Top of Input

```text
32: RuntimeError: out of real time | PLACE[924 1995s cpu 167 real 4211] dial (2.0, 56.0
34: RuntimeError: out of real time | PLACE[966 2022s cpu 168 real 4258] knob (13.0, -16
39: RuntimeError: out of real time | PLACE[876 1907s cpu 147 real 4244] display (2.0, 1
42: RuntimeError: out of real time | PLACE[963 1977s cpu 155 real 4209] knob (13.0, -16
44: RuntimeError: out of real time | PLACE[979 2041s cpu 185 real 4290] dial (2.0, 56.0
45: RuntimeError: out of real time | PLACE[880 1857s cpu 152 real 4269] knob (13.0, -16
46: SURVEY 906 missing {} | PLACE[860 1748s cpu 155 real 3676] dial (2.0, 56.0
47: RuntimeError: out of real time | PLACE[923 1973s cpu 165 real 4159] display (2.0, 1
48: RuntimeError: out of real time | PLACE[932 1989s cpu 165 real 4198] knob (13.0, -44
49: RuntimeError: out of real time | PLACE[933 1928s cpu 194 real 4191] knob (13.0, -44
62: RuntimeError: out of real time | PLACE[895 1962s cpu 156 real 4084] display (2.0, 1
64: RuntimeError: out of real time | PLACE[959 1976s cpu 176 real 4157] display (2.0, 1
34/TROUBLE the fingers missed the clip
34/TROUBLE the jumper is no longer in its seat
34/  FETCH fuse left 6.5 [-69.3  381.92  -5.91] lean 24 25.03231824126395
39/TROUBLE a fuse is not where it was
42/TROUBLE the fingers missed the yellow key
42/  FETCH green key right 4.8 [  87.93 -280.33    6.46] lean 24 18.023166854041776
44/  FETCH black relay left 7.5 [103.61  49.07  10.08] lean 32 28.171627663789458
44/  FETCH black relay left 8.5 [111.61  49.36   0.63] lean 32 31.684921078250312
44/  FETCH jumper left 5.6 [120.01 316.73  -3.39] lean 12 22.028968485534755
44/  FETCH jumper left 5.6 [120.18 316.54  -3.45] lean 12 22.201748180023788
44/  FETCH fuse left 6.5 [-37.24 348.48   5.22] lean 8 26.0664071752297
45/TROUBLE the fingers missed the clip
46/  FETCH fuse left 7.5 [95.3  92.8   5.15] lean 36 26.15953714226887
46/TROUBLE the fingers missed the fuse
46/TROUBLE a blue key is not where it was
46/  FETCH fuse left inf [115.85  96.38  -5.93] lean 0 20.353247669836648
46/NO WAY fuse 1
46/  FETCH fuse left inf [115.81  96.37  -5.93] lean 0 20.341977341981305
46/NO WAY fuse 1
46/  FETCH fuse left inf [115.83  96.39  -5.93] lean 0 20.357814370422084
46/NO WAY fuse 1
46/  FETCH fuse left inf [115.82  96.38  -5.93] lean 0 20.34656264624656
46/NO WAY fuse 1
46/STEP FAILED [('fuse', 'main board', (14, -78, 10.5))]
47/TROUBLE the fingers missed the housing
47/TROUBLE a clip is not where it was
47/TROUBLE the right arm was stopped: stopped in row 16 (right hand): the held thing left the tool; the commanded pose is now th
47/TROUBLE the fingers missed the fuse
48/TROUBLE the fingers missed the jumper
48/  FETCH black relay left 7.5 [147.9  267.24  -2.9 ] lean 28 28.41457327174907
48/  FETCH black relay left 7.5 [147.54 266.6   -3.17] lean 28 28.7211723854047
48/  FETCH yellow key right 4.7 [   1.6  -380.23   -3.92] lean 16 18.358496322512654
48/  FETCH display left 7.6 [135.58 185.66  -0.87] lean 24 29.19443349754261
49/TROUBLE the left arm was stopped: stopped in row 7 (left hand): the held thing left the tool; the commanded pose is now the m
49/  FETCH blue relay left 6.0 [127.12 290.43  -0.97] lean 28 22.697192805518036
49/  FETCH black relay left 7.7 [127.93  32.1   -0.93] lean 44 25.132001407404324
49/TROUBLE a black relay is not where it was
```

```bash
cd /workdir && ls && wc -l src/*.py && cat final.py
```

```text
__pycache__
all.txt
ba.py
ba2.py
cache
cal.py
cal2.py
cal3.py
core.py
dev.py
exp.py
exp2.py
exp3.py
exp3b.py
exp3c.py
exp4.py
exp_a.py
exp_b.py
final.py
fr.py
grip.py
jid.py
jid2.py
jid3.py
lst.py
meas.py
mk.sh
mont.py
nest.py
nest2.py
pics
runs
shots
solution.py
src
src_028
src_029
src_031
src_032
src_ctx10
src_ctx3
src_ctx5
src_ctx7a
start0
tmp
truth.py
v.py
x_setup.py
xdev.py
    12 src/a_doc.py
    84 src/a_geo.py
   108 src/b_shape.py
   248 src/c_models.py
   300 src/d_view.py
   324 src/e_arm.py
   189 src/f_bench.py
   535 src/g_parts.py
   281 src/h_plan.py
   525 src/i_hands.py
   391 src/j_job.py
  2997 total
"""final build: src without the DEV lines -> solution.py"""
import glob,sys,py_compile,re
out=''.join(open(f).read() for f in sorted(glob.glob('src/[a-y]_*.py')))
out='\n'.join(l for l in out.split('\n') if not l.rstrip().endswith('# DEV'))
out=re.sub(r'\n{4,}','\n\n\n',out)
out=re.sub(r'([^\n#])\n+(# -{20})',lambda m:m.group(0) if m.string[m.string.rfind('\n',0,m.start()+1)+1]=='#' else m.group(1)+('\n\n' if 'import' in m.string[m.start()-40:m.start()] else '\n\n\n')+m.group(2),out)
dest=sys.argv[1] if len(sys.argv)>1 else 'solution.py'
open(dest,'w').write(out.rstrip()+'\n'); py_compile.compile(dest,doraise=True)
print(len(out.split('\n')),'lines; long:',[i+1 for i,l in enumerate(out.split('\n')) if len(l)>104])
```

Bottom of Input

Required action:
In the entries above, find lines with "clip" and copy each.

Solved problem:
34/TROUBLE the fingers missed the clip
45/TROUBLE the fingers missed the clip
47/TROUBLE a clip is not where it was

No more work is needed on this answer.